Поскольку заразительным бывает не только дурной пример, но и добрый, селяне, подражая хозяйке «Сытых боровичков», начали оглядываться по сторонам и присматриваться, нет ли где еще чего-нибудь такого, что помогло бы им зашибить лишнюю копейку. Копейка могла оказаться не только очень весомой, но еще довольно интересной самим процессом ее зашибания.
Народный умелец Федор Мазуркин учился ремонтировать компьютеры. Фанатик паяльника и давно устаревших транзисторов полгода разбирался в айбиэмовской «четверке» первого поколения. Федора несколько раз било током, пару раз он, уже отчаявшись, пытался выбросить компьютер в окно, но, в конце концов, сломанный заграничный агрегат ожил и заработал. Воодушевленный Федор научил компьютер разговаривать. Самодельная программа оказалась не столь совершенной, и компьютер заговорил с китайским акцентом.
– Сдластвуй, хозяина, – будил Федора по утрам электрический голос. – Однако, мала-мала, вставать и пахать нада.

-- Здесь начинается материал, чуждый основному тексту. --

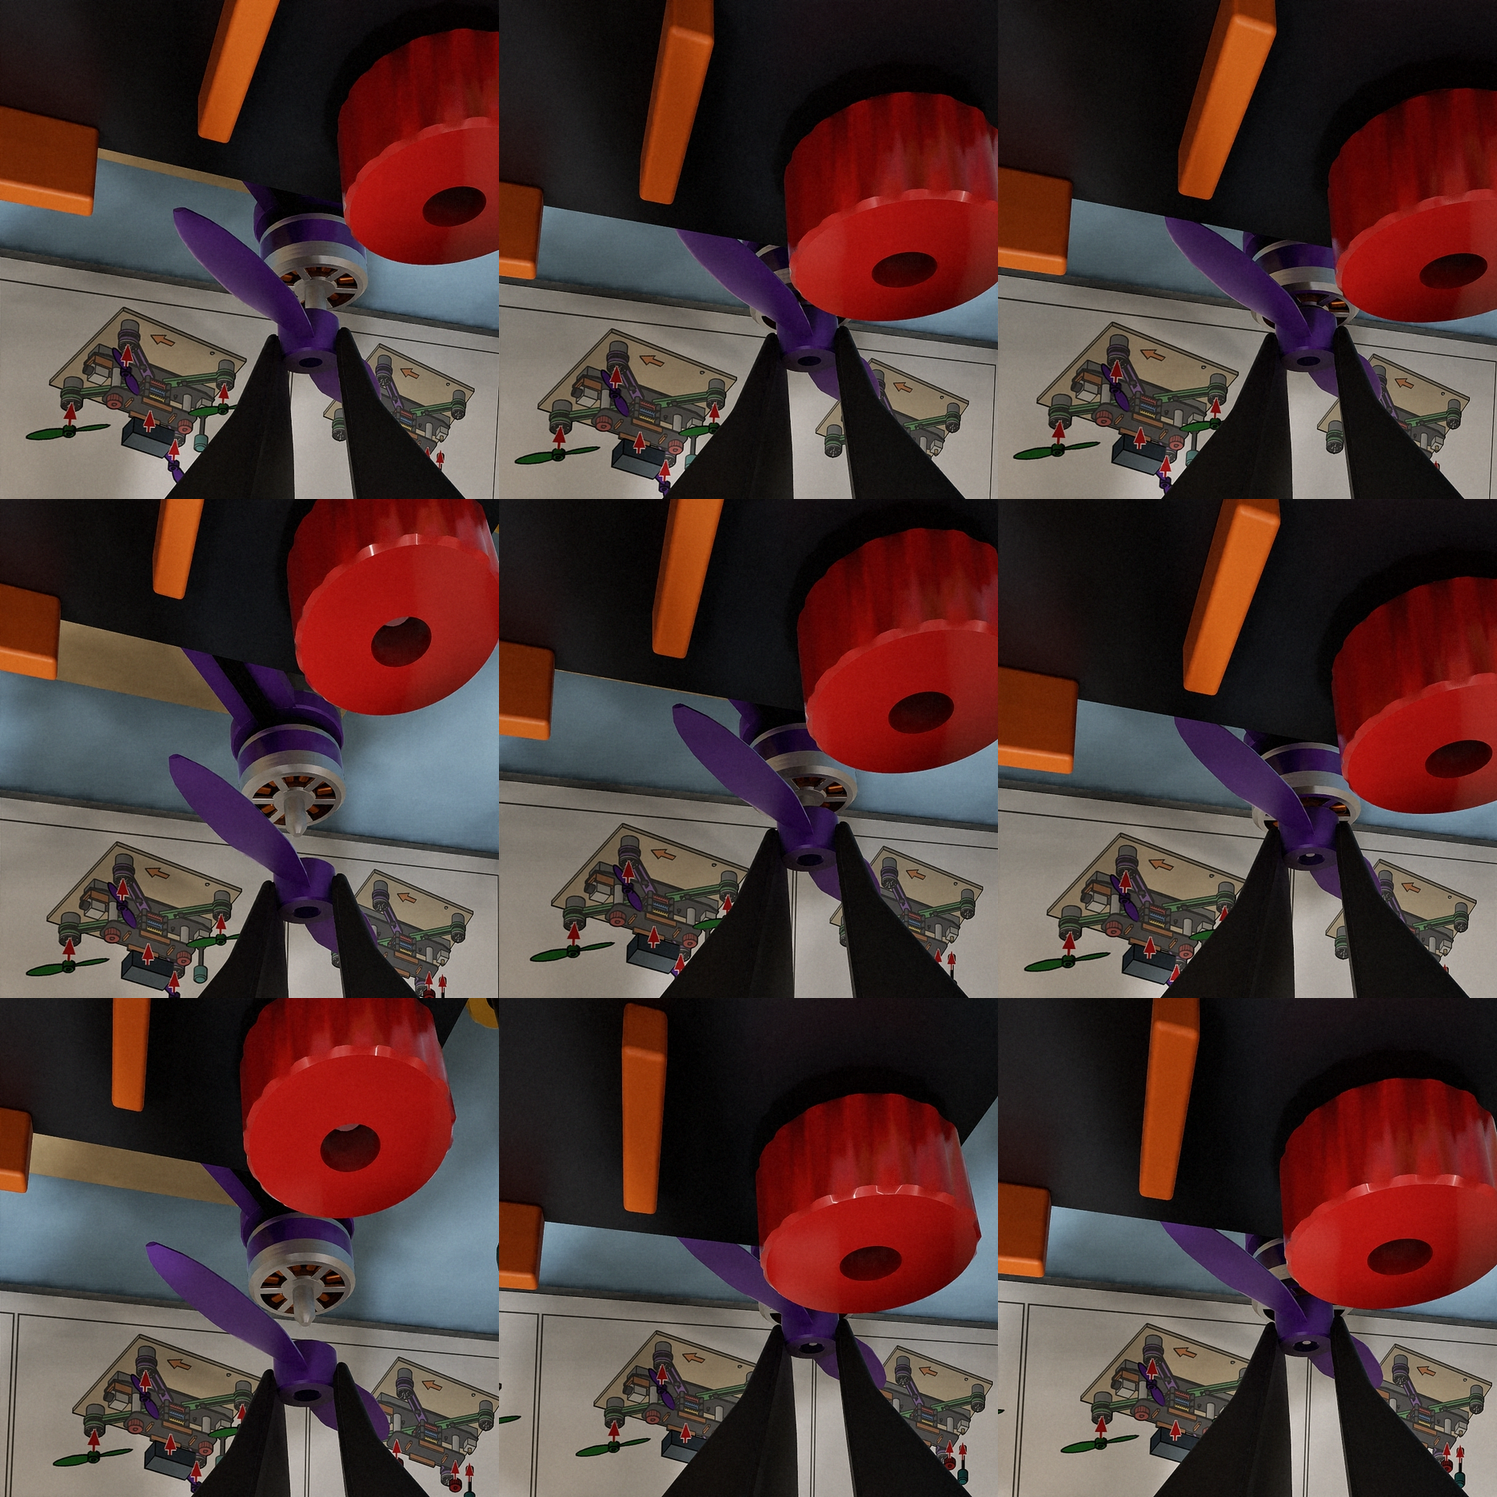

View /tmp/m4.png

Дело нашлось всем. Старушки вязали веники и метлы для санатория, кое-кто из селян экспериментировал с сепараторами, получая первое масло и сыр, а другие осваивали столярное дело, постепенно повышая свое мастерство от начального уровня, когда мастер был рад простейшей не кособокой табуретке, до довольно высокого, когда даже длинный шкаф не казался ему верхом мастерства. Третьи искали что-то более индивидуальное, они изредка консультировались лишь с Василисой Петровной, загадочно улыбались и молчали,
Иван Ухин выложил в холле-пристройке главного корпуса огромный, но, даже не смотря на его величину, достаточно красивый камин. Заведующий котельной работал азартно и заразил своим вдохновением весь санаторий. Толпившиеся возле него «боровички», считали за честь подать бывшему спиртозаводчику кирпич или подержать отвес. Иногда мастер высокомерно покрикивал на собравшихся, но только не в присутствии Василисы Петровны. Дед Ивана был самым настоящим печником и в далеком детстве мальчик видел несколько раз собственными глазами таинство создания русской печи. Именно этот факт придавал Ивану уверенности в собственных силах и благополучном завершении работы.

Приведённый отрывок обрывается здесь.